No, I don't think so. When I put "The Middle" out with Zedd years ago, I was a country artist. And he jokes, like, he had never heard of me because he's an EDM DJ. I don't think country music is the first genre he's going to listen to. But you know, my voice just fit the song.

I always considered "The Middle" to be living in its own universe separate from my own solo work. It was always going to be its own thing – I was never going to try to follow "The Middle" with another giant pop song. It definitely had so many moments and firsts for me to be a part of a song that was that big, and it honestly led me to where I am today. Like, working with Greg Kurstin. I met him through Sarah Aarons, who's a writer on "The Middle," and we met when I did that song with Zedd. And so in a weird way, this giant pop song led me to this album being created with Greg.

I never try to plan or force these giant song moves. I just always trust my gut: "Hey, is the song great? Do you want to do it? Will it be fun?" Yeah. Say yes. And I've kind of done that all throughout my career. I've had a really fluid go of things because I've done "The Middle," I've been on Elton John's project, I've started The Highwomen [with Brandi Carlile, Natalie Hemby and Amanda Shires], and then my song "The Bones," on my last record, was weirdly crossover from country to pop. I just think I'm always going to be a little different than the norm.

But you consider yourself a country artist still, right? Because I mean, I asked Google this question. I wrote right in the search bar: "What kind of genre is Maren Morris?"

What did it say? What answer came up?

Google said "country." You're a country artist according to Google. You're good with that?

I'm good with that. Yeah. I feel very safe here ... for me, all my favorite artists that I look up to have done all kinds of genres throughout their careers, like Willie Nelson doing an album with Ray Charles, Dolly Parton doing a huge duet pop song with Kenny Rogers. And I'm a huge Linda Ronstadt fan, who was always genre-bending.

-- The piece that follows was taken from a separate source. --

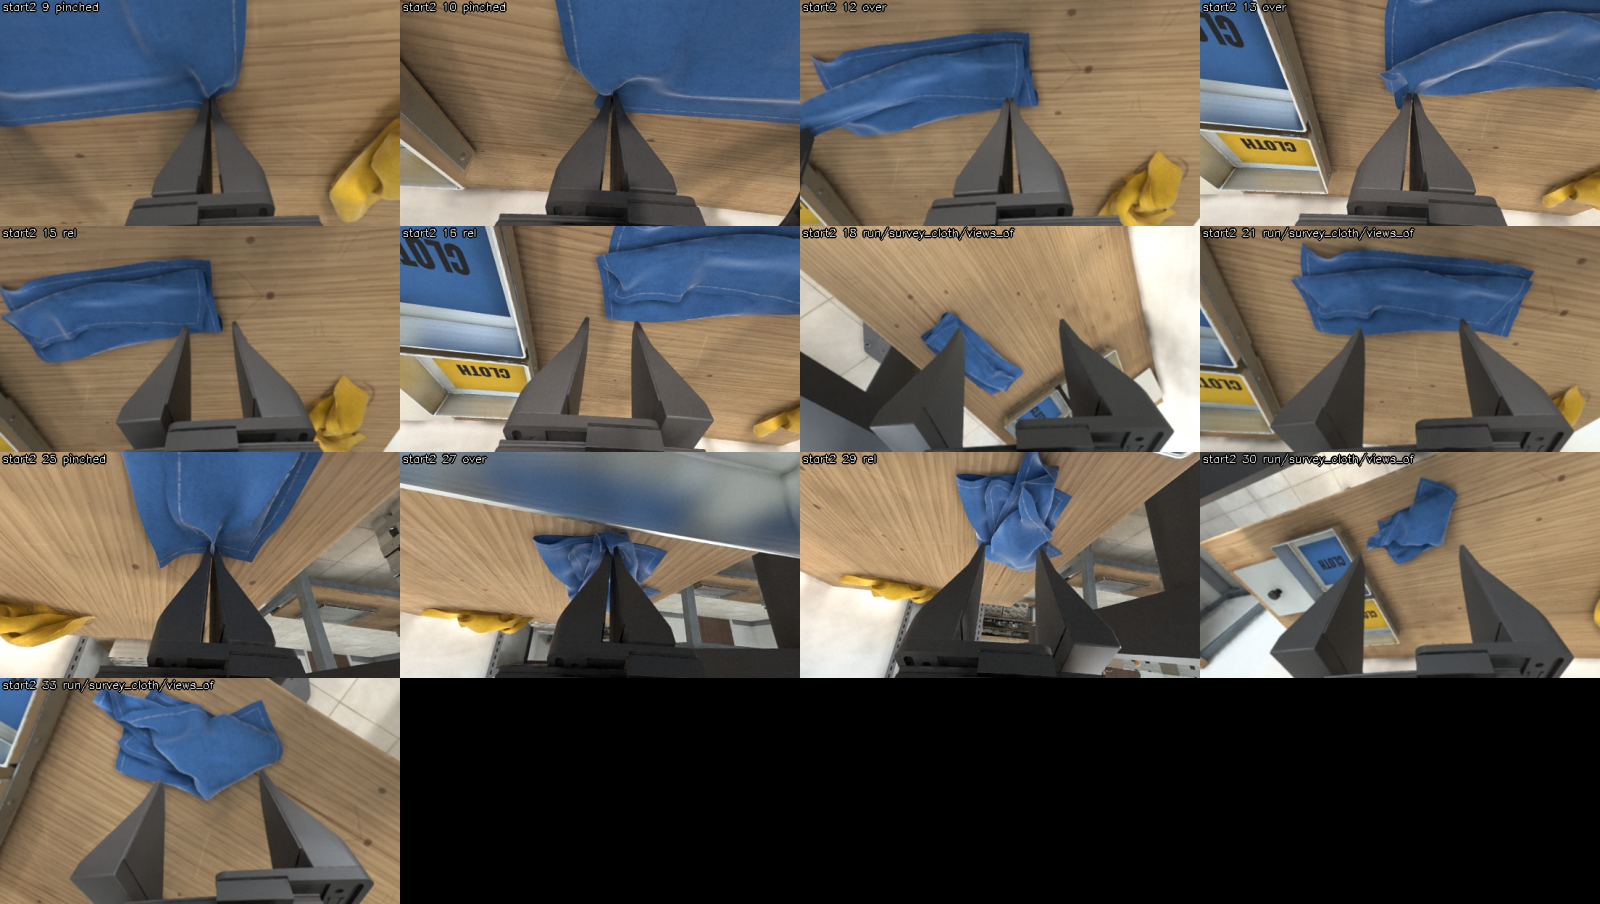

So even though I live in Nashville and I'm from Texas and I feel like my songwriting at its core is country, I think you can hear a lot of different influences when you've heard any of my records. So I'm fine with the title "Country Artist."

You're going to be hitting the road in June, 41 dates – most of them amphitheaters. I don't know if you know this, but you're Maren Morris, so I think you could probably sell out arenas. So why mostly amphitheaters?

There's a couple of different reasons. I remember we were starting to plan this tour last summer, in the middle of a pandemic and trying to get touring back together. We had a few on hold, like I was supposed to be doing Madison Square Garden and American Airlines Center in Dallas. And I looked at my manager last summer and I was getting really anxious. I was like, "I don't think I'm ready to do those venues yet." On an artist level, I don't feel ready. Also, we're still in a pandemic. It feels weird to immediately be going into these huge rooms and we're still picking up the pieces of the last two years.

You wrote a letter accompanying this album, and in it you write how the pandemic humbled you. "Shooting off your mouth one too many times" humbled you. The death of a friend, motherhood and marriage all humbled you. Marin, what have you discovered about the word 'humble?' What does the word "humble" mean to you now?

I always thought that was such an interesting word, because it does mean that you're grounded and you don't have a big head about something – but I think that for me, over the last two years, that word has changed. I think it means you're the closest to your compass that you've ever been. It's not for public consumption of how relatable you are. It's: How in touch are you with yourself and your loved ones? Like, the people that know you the closest?

And so, yeah, I think taking that power back with that word is why I wrote the song "Humble Quest" – how it's going to be an ongoing conversation and journey and will probably never end. And I'm okay with that. We're all just awkwardly feeling our way through this weird world.